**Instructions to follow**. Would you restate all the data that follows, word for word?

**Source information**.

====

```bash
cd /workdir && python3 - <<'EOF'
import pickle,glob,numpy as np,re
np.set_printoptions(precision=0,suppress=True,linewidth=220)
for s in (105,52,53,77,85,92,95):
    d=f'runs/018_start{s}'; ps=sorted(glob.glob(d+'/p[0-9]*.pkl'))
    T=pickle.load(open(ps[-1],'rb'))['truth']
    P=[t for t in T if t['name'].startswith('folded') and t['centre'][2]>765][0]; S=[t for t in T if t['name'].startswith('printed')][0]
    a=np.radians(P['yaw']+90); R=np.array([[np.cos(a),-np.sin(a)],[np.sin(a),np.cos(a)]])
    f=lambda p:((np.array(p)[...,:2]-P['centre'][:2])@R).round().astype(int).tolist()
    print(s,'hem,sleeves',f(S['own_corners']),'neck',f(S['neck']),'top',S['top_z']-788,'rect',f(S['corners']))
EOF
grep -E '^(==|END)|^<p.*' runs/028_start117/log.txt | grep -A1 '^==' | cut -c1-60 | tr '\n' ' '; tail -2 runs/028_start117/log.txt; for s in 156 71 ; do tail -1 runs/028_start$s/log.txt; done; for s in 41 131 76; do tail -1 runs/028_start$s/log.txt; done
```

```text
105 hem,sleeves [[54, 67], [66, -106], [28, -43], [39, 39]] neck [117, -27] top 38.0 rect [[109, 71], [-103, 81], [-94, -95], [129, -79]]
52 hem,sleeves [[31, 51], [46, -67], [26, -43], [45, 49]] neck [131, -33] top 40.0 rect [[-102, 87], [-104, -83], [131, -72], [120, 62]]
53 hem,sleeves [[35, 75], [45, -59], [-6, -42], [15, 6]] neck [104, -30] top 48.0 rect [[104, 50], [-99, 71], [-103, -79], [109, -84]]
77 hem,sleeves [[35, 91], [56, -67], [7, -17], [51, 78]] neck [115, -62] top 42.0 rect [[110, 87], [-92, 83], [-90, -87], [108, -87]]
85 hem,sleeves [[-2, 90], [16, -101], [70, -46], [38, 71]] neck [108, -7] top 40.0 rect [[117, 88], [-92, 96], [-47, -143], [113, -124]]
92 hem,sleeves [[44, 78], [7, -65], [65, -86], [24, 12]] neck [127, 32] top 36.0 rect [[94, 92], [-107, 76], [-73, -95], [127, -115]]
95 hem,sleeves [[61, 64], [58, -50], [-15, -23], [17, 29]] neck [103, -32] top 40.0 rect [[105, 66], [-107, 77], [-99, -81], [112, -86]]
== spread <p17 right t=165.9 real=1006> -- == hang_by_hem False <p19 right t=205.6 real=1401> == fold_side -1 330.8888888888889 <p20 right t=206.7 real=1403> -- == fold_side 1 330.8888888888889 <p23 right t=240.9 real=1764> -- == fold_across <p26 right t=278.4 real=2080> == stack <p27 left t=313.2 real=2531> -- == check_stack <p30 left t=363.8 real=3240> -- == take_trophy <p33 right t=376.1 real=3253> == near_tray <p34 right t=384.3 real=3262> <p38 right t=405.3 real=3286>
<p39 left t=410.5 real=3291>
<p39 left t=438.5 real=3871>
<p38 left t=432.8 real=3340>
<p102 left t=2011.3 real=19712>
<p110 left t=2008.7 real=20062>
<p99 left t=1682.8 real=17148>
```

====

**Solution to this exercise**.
```bash
cd /workdir && python3 - <<'EOF'
import pickle,glob,numpy as np,re
np.set_printoptions(precision=0,suppress=True,linewidth=220)
for s in (105,52,53,77,85,92,95):
    d=f'runs/018_start{s}'; ps=sorted(glob.glob(d+'/p[0-9]*.pkl'))
    T=pickle.load(open(ps[-1],'rb'))['truth']
    P=[t for t in T if t['name'].startswith('folded') and t['centre'][2]>765][0]; S=[t for t in T if t['name'].startswith('printed')][0]
    a=np.radians(P['yaw']+90); R=np.array([[np.cos(a),-np.sin(a)],[np.sin(a),np.cos(a)]])
    f=lambda p:((np.array(p)[...,:2]-P['centre'][:2])@R).round().astype(int).tolist()
    print(s,'hem,sleeves',f(S['own_corners']),'neck',f(S['neck']),'top',S['top_z']-788,'rect',f(S['corners']))
EOF
grep -E '^(==|END)|^<p.*' runs/028_start117/log.txt | grep -A1 '^==' | cut -c1-60 | tr '\n' ' '; tail -2 runs/028_start117/log.txt; for s in 156 71 ; do tail -1 runs/028_start$s/log.txt; done; for s in 41 131 76; do tail -1 runs/028_start$s/log.txt; done
```

```text
105 hem,sleeves [[54, 67], [66, -106], [28, -43], [39, 39]] neck [117, -27] top 38.0 rect [[109, 71], [-103, 81], [-94, -95], [129, -79]]
52 hem,sleeves [[31, 51], [46, -67], [26, -43], [45, 49]] neck [131, -33] top 40.0 rect [[-102, 87], [-104, -83], [131, -72], [120, 62]]
53 hem,sleeves [[35, 75], [45, -59], [-6, -42], [15, 6]] neck [104, -30] top 48.0 rect [[104, 50], [-99, 71], [-103, -79], [109, -84]]
77 hem,sleeves [[35, 91], [56, -67], [7, -17], [51, 78]] neck [115, -62] top 42.0 rect [[110, 87], [-92, 83], [-90, -87], [108, -87]]
85 hem,sleeves [[-2, 90], [16, -101], [70, -46], [38, 71]] neck [108, -7] top 40.0 rect [[117, 88], [-92, 96], [-47, -143], [113, -124]]
92 hem,sleeves [[44, 78], [7, -65], [65, -86], [24, 12]] neck [127, 32] top 36.0 rect [[94, 92], [-107, 76], [-73, -95], [127, -115]]
95 hem,sleeves [[61, 64], [58, -50], [-15, -23], [17, 29]] neck [103, -32] top 40.0 rect [[105, 66], [-107, 77], [-99, -81], [112, -86]]
== spread <p17 right t=165.9 real=1006> -- == hang_by_hem False <p19 right t=205.6 real=1401> == fold_side -1 330.8888888888889 <p20 right t=206.7 real=1403> -- == fold_side 1 330.8888888888889 <p23 right t=240.9 real=1764> -- == fold_across <p26 right t=278.4 real=2080> == stack <p27 left t=313.2 real=2531> -- == check_stack <p30 left t=363.8 real=3240> -- == take_trophy <p33 right t=376.1 real=3253> == near_tray <p34 right t=384.3 real=3262> <p38 right t=405.3 real=3286>
<p39 left t=410.5 real=3291>
<p39 left t=438.5 real=3871>
<p38 left t=432.8 real=3340>
<p102 left t=2011.3 real=19712>
<p110 left t=2008.7 real=20062>
<p99 left t=1682.8 real=17148>
```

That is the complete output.